US importers are looking to shift supplies from the Asia-Pacific region to Mexico and Latin America. However, experts say that the strategy of moving production to countries close to the consumer market (nearshoring) may cause them even more problems.

They will have to find suppliers with enough raw materials, production quality and the right network like the one established in China or Southeast Asia. Re-establishing that capacity and re-engineering the supplier pool according to a “closer” strategy will take years, experts say.

“China is undeniably the biggest market for all nuts and bolts, as well as anything,” said Kamala Raman, Gartner Vice President, which advises companies on supply chain networks. from basic to complex. You can’t replicate that ecosystem in any other country in the world.”





Workers at an Eaton Corp manufacturing facility in Mexico 2020. Photo: Bloomberg News

Workers at an Eaton Corp manufacturing facility in Mexico 2020. Photo: Bloomberg

James Hill – Senior Vice President of Global Sourcing and Supply Chain at Hollander Sleep Products (Florida, USA) said finding suppliers was a challenge.
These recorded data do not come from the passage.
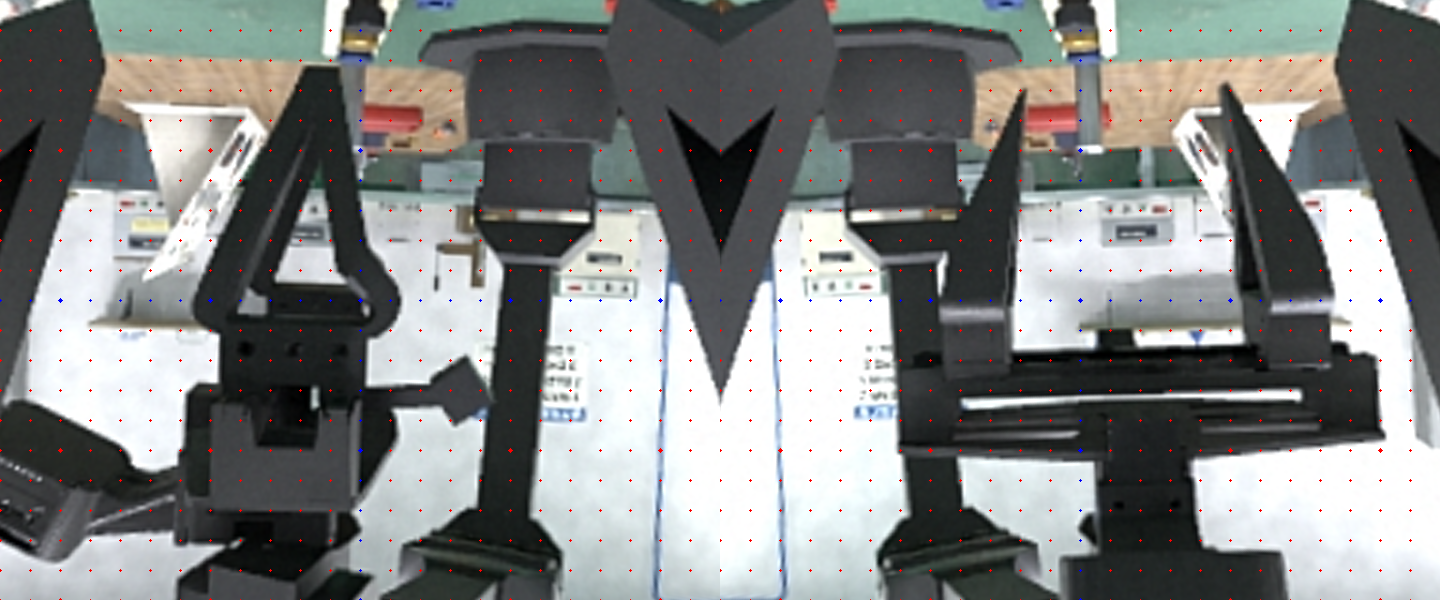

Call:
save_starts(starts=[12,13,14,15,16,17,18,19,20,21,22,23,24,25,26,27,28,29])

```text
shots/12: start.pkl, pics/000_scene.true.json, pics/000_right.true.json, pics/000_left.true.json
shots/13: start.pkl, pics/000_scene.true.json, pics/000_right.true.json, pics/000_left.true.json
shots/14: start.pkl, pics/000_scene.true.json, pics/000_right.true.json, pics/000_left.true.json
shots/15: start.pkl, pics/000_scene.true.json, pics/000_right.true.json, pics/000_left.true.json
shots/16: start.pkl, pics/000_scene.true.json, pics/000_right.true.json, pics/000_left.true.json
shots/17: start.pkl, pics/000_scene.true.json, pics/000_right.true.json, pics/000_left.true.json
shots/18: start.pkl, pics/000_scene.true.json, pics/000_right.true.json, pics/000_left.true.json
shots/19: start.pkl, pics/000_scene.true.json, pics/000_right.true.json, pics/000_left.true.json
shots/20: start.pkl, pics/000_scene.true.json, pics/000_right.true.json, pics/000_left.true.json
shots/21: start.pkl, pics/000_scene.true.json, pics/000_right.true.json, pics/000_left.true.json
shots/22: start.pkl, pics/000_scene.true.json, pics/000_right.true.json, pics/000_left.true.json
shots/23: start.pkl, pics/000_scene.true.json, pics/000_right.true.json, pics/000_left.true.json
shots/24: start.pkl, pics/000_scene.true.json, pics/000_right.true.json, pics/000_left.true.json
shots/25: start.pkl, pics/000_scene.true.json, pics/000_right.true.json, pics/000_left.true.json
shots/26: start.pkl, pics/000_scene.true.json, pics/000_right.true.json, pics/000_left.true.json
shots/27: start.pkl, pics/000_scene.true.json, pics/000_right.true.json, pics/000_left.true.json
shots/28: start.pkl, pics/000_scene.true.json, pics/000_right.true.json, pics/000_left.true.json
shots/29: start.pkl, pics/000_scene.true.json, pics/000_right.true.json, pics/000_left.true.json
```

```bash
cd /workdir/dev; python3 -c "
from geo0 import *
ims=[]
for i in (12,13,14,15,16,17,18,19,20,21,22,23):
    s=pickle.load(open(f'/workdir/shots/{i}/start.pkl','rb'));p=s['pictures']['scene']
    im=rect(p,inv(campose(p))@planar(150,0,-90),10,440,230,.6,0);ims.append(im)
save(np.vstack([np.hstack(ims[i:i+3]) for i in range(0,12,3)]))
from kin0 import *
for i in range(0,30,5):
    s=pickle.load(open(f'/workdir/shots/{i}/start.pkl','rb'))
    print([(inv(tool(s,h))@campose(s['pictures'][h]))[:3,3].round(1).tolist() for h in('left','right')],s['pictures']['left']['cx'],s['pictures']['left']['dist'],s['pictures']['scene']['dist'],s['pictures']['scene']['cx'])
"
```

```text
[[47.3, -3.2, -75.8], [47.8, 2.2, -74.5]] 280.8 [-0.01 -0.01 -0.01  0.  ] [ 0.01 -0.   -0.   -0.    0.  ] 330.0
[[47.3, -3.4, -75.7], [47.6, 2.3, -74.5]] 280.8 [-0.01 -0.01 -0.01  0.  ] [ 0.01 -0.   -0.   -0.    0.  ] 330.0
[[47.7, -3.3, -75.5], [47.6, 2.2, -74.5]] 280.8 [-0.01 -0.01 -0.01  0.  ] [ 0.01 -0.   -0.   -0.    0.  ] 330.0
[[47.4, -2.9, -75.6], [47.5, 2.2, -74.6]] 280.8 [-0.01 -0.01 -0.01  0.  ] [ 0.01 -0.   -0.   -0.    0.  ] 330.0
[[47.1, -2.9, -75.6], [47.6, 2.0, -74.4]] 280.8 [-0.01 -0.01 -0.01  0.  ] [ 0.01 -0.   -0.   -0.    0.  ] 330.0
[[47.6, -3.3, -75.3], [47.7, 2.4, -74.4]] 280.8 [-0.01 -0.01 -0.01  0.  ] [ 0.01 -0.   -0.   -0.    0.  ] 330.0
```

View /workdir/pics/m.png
The bedding maker has long sourced from Mexico and Central America to prepare for future changes in the face of supply chain disruptions.

However, Hollander struggled to get materials like cotton and synthetics that were not too expensive compared to those produced on a large scale in China, Pakistan and India. These are the places where they are buying ingredients.

“Latin America doesn’t have the infrastructure to produce that kind of material at a very low cost,” he said, “To develop production in countries close to the consuming market and sourcing by region , we need to look at inputs and raw material availability.”

The supply chain disruption in the past two years due to the impact of the pandemic has led many Western companies to seek to shift production closer to home. The impetus for displacement is all the more powerful as congestion causes seaports to congest, store shelves empty, factories shut down and billions of dollars of goods trapped in overloaded distribution networks.

Nearshoring is supposed to make the supply chain more resilient to such shocks, by shortening processes, keeping shipments uninterrupted and reducing costs. Decades of shifting manufacturing operations to distant countries have left supply chains “complex and fragile, with central locations lacking, White House economists said in a recent report,” White House economists said in a recent report. flexibility and few substitutes”.

However, shifting supply chains that have built up over many years is a complex undertaking. Enterprises must take into account the availability and transportation of raw materials and components. “When we talk to companies, it’s still on their agenda,” said Ed Barriball at consulting firm McKinsey & Co. “However, the actual transition can be difficult.”

Omar Troncoso at consulting Kearney said it has seen an “incredible increase in the number of clients trying to “nearshore” over the past year. Mexico is a popular destination because of its proximity to the US. Mexico also has the same infrastructure. Floors and freight networks are available.

According to a recent Kearney survey of directors of US manufacturing companies, although 70% of CEOs have planned, are considering or are planning to move production to Mexico, only 17% have done so.

Many companies find capacity in Mexico limited. Certain equipment or components cannot be manufactured there, for example expensive molds for plastic goods that must be imported from China, Troncoso said.

“You really have to know the people in the industry and get to know the suppliers,” he says. “Honestly, you have to convince them that your business is good for them, and they should. invest in this business.

Since the US-China trade war broke out, Sirius Archery Products has been trying to find a location closer to high-quality carbon for its products. However, they have yet to find a supplier in Mexico, said Seth Poston, the company’s president.

Instead, they turned to Japan. Poston said that if they buy from a supplier in the US, they will have to increase the price of the product by 40%. “There are no options for us in Mexico,” he said.